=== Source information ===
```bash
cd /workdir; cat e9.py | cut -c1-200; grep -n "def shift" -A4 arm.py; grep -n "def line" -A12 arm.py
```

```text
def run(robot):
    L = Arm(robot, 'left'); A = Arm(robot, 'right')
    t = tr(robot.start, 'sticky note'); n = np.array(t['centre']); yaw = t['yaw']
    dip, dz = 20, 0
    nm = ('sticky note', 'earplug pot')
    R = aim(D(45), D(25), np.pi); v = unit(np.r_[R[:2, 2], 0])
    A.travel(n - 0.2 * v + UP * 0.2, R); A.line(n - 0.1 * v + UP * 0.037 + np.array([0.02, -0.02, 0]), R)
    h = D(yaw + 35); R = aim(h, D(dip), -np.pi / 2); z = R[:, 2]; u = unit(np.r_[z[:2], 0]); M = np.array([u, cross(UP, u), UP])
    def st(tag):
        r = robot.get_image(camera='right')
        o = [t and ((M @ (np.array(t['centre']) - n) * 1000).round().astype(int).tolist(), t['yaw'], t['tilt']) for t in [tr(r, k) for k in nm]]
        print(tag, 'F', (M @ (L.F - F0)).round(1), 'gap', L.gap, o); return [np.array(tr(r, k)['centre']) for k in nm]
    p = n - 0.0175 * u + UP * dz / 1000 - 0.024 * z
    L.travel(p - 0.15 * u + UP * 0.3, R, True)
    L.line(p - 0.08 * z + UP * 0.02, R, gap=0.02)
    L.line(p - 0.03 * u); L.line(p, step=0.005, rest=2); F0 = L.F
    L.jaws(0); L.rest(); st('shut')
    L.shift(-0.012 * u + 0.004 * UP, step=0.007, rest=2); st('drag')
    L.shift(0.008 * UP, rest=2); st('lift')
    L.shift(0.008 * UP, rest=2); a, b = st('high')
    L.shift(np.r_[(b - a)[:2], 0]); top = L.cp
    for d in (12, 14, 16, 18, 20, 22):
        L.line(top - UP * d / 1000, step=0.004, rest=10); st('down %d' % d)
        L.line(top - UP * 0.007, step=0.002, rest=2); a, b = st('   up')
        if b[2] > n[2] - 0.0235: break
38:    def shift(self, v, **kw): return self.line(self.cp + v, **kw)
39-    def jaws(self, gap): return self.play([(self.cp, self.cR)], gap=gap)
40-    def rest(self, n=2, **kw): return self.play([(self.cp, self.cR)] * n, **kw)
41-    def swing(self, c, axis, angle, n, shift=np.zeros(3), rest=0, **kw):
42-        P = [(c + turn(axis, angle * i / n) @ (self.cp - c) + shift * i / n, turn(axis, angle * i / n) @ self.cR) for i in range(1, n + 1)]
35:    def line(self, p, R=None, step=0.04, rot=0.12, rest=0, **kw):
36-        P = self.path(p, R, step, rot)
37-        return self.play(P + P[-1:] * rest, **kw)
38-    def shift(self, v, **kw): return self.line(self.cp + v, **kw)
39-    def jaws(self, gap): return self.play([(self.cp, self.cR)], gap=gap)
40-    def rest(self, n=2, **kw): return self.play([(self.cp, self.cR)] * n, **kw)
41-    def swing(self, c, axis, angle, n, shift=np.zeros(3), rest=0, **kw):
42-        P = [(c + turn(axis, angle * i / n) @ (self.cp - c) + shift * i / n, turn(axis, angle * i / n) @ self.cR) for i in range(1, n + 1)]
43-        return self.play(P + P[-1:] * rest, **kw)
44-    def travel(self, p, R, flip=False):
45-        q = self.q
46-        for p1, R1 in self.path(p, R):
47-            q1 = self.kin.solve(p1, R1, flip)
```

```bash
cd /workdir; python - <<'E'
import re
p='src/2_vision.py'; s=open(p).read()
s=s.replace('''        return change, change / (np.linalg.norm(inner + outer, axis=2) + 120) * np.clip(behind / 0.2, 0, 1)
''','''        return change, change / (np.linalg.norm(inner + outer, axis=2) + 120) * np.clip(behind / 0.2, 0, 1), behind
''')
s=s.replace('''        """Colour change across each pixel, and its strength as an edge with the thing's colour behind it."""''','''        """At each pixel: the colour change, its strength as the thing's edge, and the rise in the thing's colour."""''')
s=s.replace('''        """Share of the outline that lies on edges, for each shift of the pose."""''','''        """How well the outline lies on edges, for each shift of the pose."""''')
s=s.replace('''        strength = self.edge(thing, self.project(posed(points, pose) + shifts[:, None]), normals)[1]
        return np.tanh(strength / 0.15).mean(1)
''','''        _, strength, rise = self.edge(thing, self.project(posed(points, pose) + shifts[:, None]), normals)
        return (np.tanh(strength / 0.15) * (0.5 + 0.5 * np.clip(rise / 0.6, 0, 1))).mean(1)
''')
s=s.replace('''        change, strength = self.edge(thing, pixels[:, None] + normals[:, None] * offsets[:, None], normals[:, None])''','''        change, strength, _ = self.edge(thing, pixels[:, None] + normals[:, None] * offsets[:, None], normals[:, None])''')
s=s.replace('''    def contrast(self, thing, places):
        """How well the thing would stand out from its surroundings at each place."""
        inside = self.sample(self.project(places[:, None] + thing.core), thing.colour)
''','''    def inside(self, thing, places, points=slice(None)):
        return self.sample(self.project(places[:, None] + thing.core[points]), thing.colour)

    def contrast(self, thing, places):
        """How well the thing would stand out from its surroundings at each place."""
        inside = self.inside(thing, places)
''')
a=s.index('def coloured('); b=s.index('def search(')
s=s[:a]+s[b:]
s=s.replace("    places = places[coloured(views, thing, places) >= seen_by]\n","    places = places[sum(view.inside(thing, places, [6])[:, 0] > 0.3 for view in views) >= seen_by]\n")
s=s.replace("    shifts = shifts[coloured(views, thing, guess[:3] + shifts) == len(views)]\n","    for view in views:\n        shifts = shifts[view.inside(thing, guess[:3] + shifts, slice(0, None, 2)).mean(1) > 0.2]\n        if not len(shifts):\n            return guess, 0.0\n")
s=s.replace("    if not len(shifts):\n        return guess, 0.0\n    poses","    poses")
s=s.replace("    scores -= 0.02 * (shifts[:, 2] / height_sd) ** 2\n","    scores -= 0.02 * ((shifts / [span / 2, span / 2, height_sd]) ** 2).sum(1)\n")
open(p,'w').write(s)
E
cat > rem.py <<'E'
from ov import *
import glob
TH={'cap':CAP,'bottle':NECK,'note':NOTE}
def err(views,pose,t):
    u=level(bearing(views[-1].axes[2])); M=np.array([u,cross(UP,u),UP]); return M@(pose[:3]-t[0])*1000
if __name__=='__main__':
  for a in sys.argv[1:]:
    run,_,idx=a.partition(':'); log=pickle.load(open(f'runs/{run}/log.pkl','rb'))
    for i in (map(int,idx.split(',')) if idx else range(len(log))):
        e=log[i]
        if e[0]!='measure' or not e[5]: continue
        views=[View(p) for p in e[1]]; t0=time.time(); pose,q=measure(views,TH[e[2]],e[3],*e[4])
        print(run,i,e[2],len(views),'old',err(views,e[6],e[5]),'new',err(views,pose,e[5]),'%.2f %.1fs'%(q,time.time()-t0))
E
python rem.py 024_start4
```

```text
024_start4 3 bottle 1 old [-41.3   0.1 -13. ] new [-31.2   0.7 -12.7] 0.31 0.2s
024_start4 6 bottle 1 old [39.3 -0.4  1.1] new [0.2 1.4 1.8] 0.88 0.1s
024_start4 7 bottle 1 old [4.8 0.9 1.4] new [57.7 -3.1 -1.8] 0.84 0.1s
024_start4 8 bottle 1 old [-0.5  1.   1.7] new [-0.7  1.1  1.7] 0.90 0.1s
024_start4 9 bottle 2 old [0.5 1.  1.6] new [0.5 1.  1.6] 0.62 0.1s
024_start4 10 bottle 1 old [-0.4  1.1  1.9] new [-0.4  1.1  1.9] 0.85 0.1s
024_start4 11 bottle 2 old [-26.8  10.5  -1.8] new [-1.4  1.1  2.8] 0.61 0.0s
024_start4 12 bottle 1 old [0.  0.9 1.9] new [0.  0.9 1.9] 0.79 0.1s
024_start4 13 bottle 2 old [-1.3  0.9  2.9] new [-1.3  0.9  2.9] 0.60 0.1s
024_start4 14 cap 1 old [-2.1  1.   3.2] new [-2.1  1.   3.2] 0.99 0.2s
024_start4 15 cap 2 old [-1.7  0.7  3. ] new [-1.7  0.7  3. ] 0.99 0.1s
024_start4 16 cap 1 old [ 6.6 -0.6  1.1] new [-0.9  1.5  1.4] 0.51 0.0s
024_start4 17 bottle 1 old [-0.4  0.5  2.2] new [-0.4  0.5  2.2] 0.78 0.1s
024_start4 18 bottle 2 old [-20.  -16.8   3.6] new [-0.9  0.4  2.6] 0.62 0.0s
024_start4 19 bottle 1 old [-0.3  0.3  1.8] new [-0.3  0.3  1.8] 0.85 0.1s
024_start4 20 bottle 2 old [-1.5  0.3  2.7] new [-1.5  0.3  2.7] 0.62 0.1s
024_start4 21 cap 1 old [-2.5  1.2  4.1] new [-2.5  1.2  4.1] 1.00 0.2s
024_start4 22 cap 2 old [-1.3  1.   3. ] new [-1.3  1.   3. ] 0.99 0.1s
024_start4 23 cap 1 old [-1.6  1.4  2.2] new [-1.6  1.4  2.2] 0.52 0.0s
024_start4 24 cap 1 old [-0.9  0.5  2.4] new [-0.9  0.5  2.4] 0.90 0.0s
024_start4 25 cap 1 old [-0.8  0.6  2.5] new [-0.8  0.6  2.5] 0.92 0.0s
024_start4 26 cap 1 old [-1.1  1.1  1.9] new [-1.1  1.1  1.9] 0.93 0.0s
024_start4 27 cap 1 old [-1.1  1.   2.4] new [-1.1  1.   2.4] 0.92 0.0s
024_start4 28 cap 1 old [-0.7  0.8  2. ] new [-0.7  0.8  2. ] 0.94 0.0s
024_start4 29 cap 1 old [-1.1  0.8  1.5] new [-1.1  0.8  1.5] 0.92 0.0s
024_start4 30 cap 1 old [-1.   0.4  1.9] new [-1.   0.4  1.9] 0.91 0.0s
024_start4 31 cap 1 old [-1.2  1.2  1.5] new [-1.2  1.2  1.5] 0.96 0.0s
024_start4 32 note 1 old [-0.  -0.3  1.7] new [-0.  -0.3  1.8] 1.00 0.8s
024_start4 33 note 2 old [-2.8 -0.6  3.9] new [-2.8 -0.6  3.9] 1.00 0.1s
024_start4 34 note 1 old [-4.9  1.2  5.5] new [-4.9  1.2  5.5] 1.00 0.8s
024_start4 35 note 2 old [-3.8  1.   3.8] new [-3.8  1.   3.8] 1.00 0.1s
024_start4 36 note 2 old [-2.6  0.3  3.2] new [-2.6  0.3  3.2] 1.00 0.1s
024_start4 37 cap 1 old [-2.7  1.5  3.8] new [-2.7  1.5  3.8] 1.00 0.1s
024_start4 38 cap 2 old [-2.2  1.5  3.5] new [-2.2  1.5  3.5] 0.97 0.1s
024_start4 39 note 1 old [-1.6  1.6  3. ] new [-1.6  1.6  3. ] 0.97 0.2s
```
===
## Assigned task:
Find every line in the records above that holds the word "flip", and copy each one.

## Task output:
44-    def travel(self, p, R, flip=False):
47-            q1 = self.kin.solve(p1, R1, flip)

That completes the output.